今日は、ニェネントくんをどうぶつ病院に連れて行き、「健康診断」を受けることにした。「半年ごとの健康診断」を勧められていることだし、去年の暮れに「健康診断」を受けてからもう半年経っている。もう15歳の「おばあちゃんネコ」になったニェネントくん、いつコロッと体調が変化してしまうのかわからないとも思う。
朝、また押し入れに引きこもってしまっているニェネントくんを「ちゅ~る」でおびき寄せてつかまえ、まずは念入りにブラッシングをかけてから、ペットキャリーに入ってもらい、いっしょにお出かけをした。ニェネントくんがペットキャリーに入って外に出るのは、去年の暮れに同じどうぶつ病院で「健康診断」を受けて以来のこと。そのときは「どっこも悪くないですね」といううれしい診断だったし、今げんざいも引きこもっている時間は長くなったけれども、食欲もあるし元気のように見える。今日も「どこも悪くない、健康です」と診断されることと期待している。
時間もまだ9時ぐらいで、外はそこまでに暑くはなかった。でも不安に駆られたニェネントくんはペットキャリーのなかで「にゃあ~にゃあ~」と啼いている。
どうぶつ病院に着いてみると、思いがけずに待合いロビーは順番を待つ人、そしてイヌくんとネコくんでいっぱいだった。かろうじて空いていた椅子に座って順番を待ったが、1時間ぐらいは待たされただろうか。いつもは診察を受けるのはイヌの姿ばかりだったけれども、この日は珍しく診察を受けるネコが多かった。そういう季節なのだろうか。

ようやく順番が回ってきて診察室に入り、まずは診察台の上に乗るのだけれども、やはり体重は4800グラムを越えていた。「前よりも増えましたね」とは言われた。それでさいしょに「触診」を受けたのだけれども、先生は「おなかにしこりというか、腫瘍があるかもしれません」と語られた。今日の先生はニェネントくんが手術を受けたときにさいしょに診て下さった先生だったから、ニェネントくんのことはよくわかって下さっている。「ひょっとしたら手術したときの腫瘍が再発したのかもしれませんね」ということで、すぐにエコー(超音波)検査を受けることになった。
ニェネントくんはエリザベス・カラーをかぶり、助手の方に前足後ろ足をそれぞれ束ねて押さえられ、格段に不機嫌である。何度も「シャーッ」と威嚇を繰り返す。わたしは「落ち着きな」とニェネントくんの頭をなでてあげたが。
エコー検査の画像をわたしも並んで見ることができたけれども、わたしにはそういう「腫瘍」とか「しこり」のようなものがあるとはわからなかった。でも先生は「疑いが濃いし、また再手術ということにもなるかもしれない」と言い、早急に手術を受けたどうぶつ病院へ行って診断を受けた方がいいでしょう、ということだ。
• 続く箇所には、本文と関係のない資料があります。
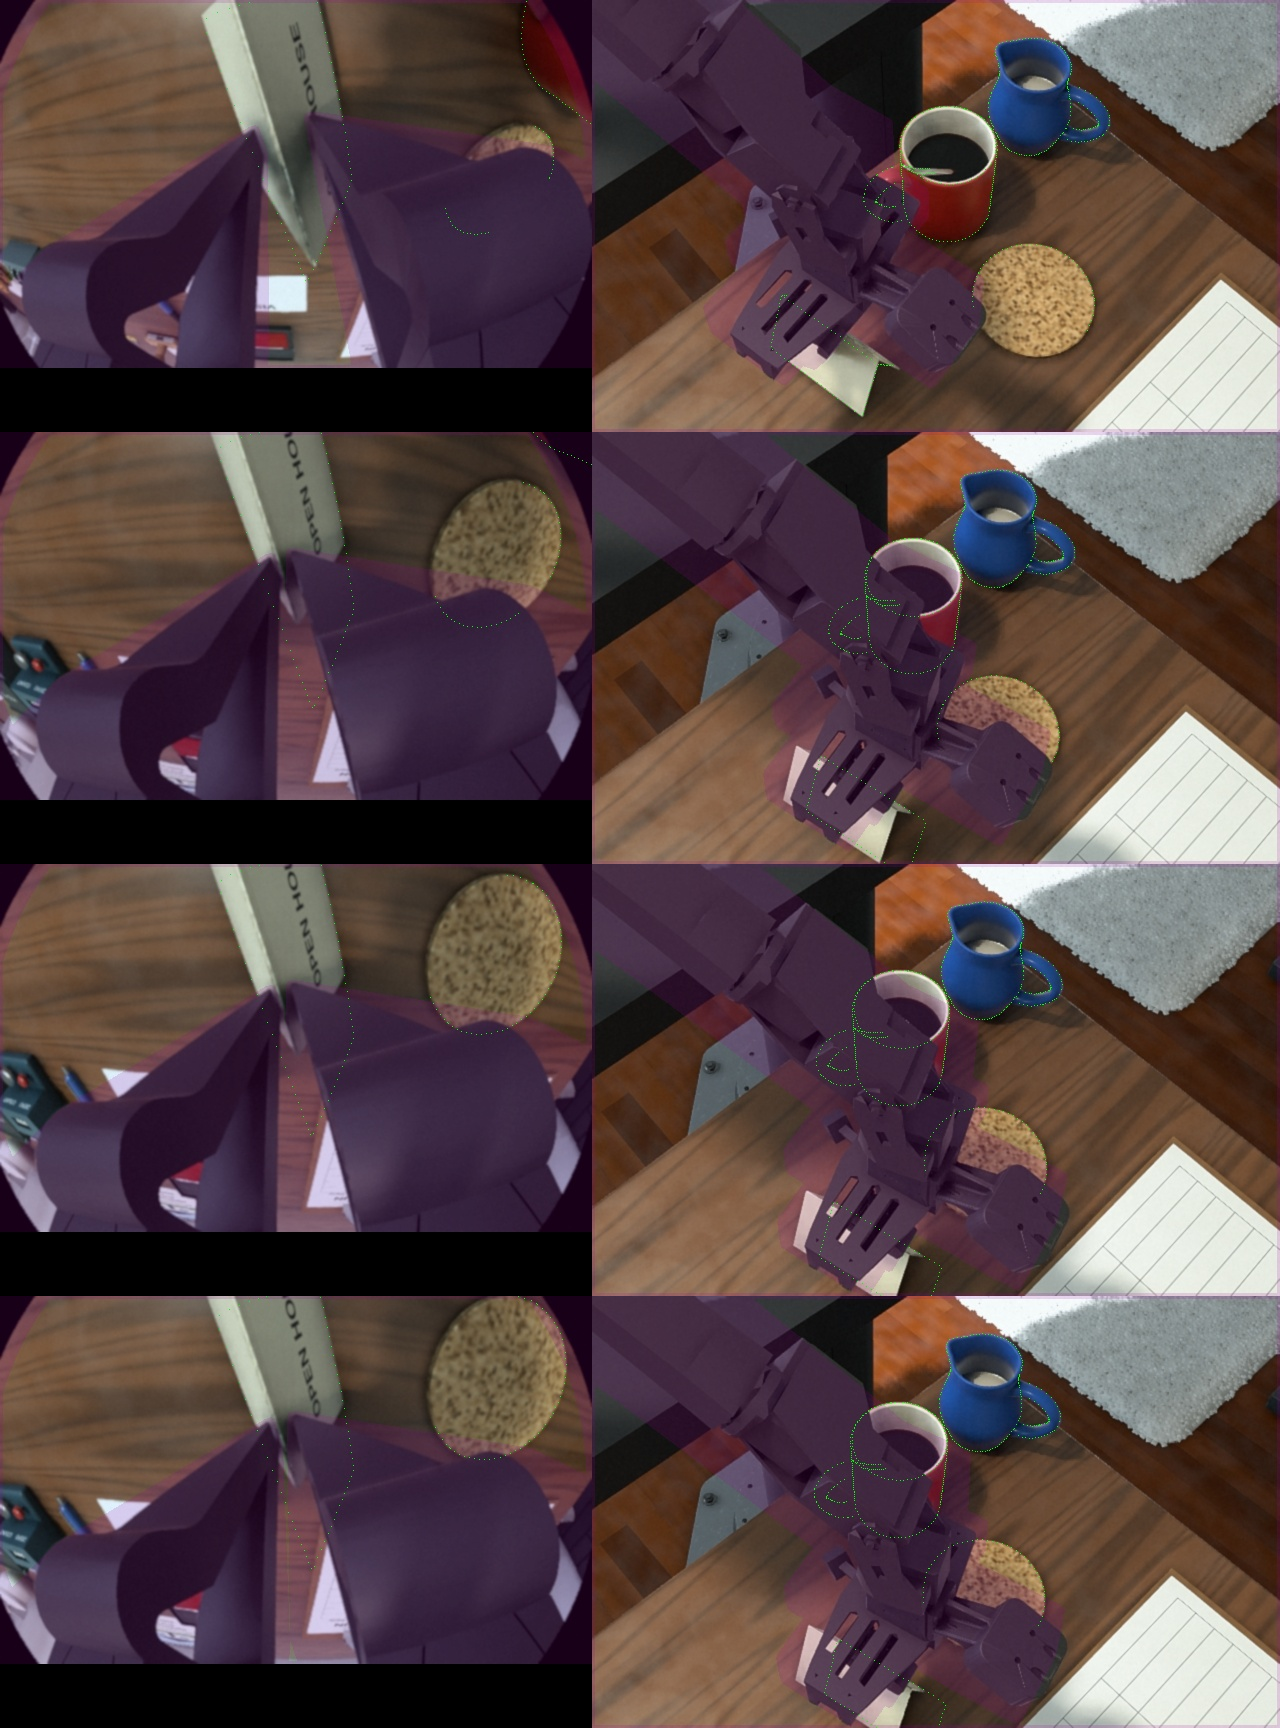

‥‥まいったな。大ショックである。最近のニェネントくんは押し入れのなかに引きこもってる時間が長いとはいえ、食欲も旺盛だし、このところ嘔吐することも以前より少なくなっているし、わたしはすっかり「順調に健康だね」と思っていた。
とにかくは早急に、電車に乗って手術を受けたどうぶつ病院へ行くしかないのである。何かの間違いで、「特に異常はないですよ」となればいいのだけれども。
いつもこのどうぶつ病院で買っている、ニェネントくんのドライフードがもうなくなるので、注文をして病院を出た。来週月曜日に「ふるさと公園」へ行ったときに受け取ろうというつもり。
暑いし、いささか疲れたので、帰りは駅からタクシーを使おうかと思ったのだが、駅前のタクシー乗り場にタクシーの姿は見えなかった。待っていればすぐに来るのかもしれないが、乗降客も少ない小さな駅のこと、これがいつまで待っても来ないということもあり得るのだ。もうタクシーはあきらめて、がんばって歩いて帰ることにしたのだった。
ニェネントくんに入ってもらっているペットキャリーは、進行方向に外が見える(中が見える)窓がついているわけで、歩いているとすれちがう人がペットキャリーのなかのニェネントくんを見て、ほほえみを浮かべてくれることが多い。ちょっと年配の女性だと、ほぼ100パーセントが笑みを浮かべてくれるようだ。ふふ、ネコといっしょに歩くと、世の中が明るくなったように感じられるね。わたしも明るい気分になってしまうから、タクシーなど使わずに歩いて帰って正解だったかもしれない。
さすがに帰宅するといささか疲れが感じられたが、やはり明日また、今度は電車に乗って、もっと大きなどうぶつ病院へ行くべきだろうな、とは思うのだった。ガックリである。